Nellie nodded, her mouth full of fried rice. She ripped part of the brown Chinese food bag and wrote out the number and laid it on the table. The numbers sat there looking at him next to: “Fast Delivery, No MSG.”
They finished eating. Nellie’s phone vibrated through the meal so much that Everett figured she was probably dating someone now. Then he remembered, she’s pregnant, idiot.
It was dark when she left. Before she headed outside, she pressed that little button and her car purred to life. She paused to wave at him, that little excited wave that never fit her.

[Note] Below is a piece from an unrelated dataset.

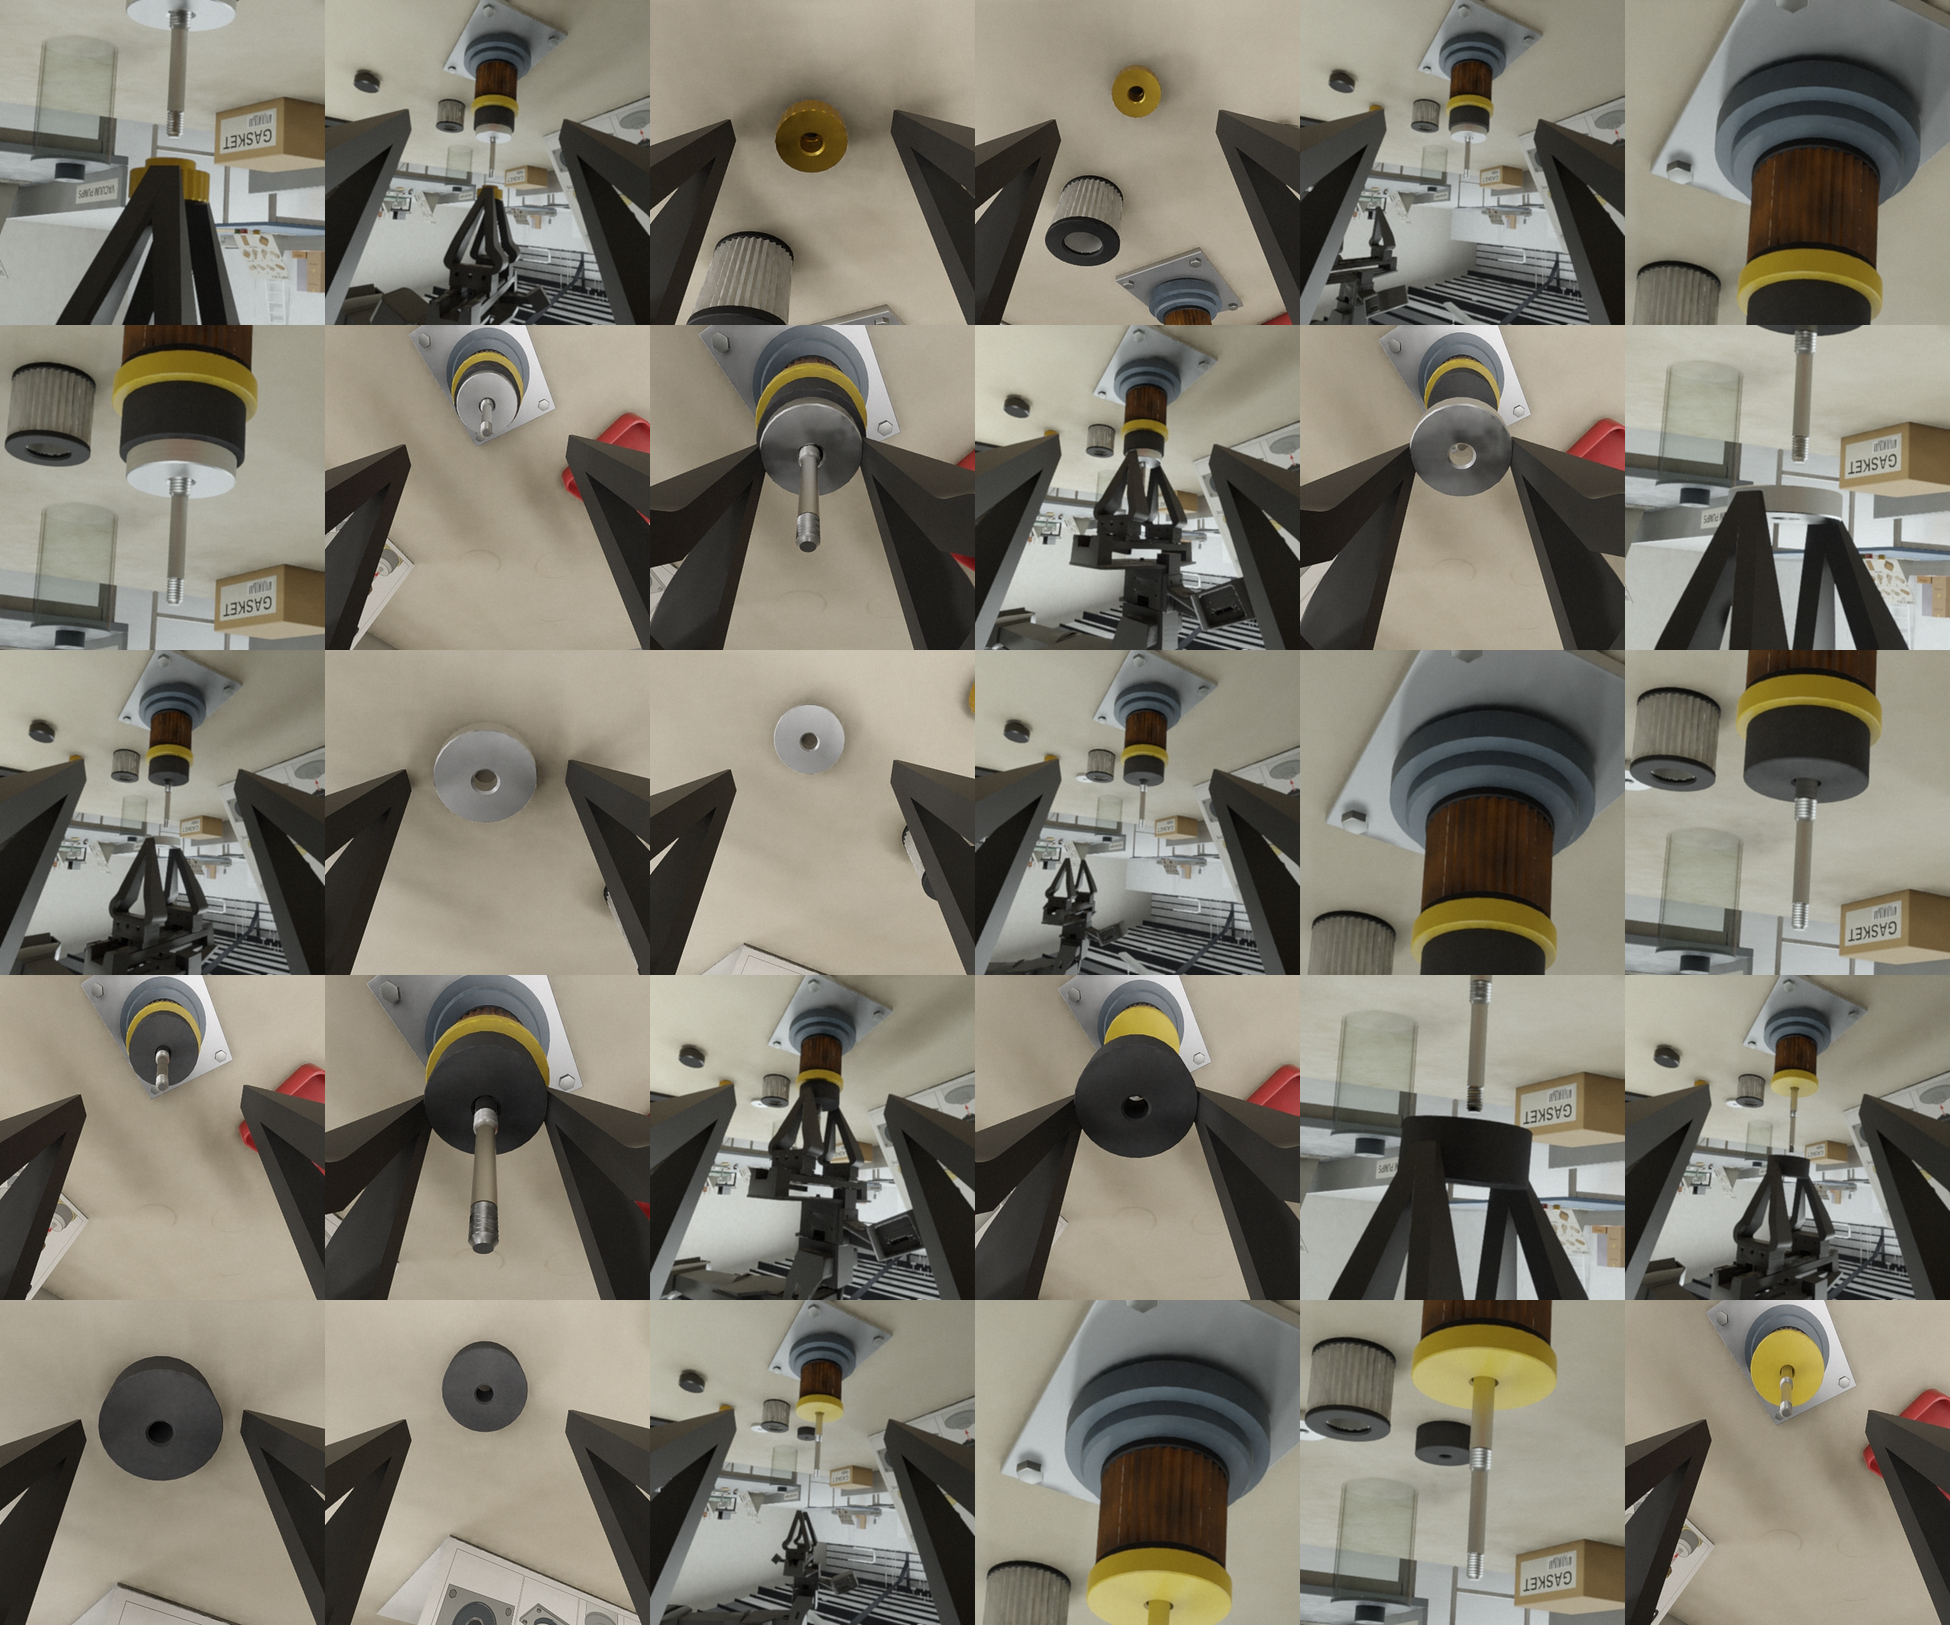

He stood in the kitchen window and watched her go around to her side of the car. Before getting in, she stood by the door and brushed her hair back with her hand. It was so thick and curly that her hand got caught for a second, then she pulled it free.
She was putting the key into the ignition when he opened the door.
The Ferris Wheel
September 2007
“FAIR’S ON.” TAZ WAS staring at the TV, the remote in his hand. He’d been home less than twenty seconds.
“I saw the parade on TV this morning.”
“We should go. Eat some bad food, go on some rides?”
“I’ve been craving fries.”
“Let me shower first then we’ll go.”
Julie put on a sundress. When she bought it, she thought it would be the perfect thing to wear to a fair. But when she saw herself standing in the mirror, it looked wrong. She always felt like a man in a dress, her shoulders looked too wide and her narrow hips got lost in full skirts. Dresses were something you had to have practice with, she decided. She pulled out a pair of shorts, then couldn’t decide on a shirt to wear with it. Finally she put on a pair of jeans and a plain T-shirt. She used to wear only concert t-shirts but she was too old for that now. Simple was what grown-ups did.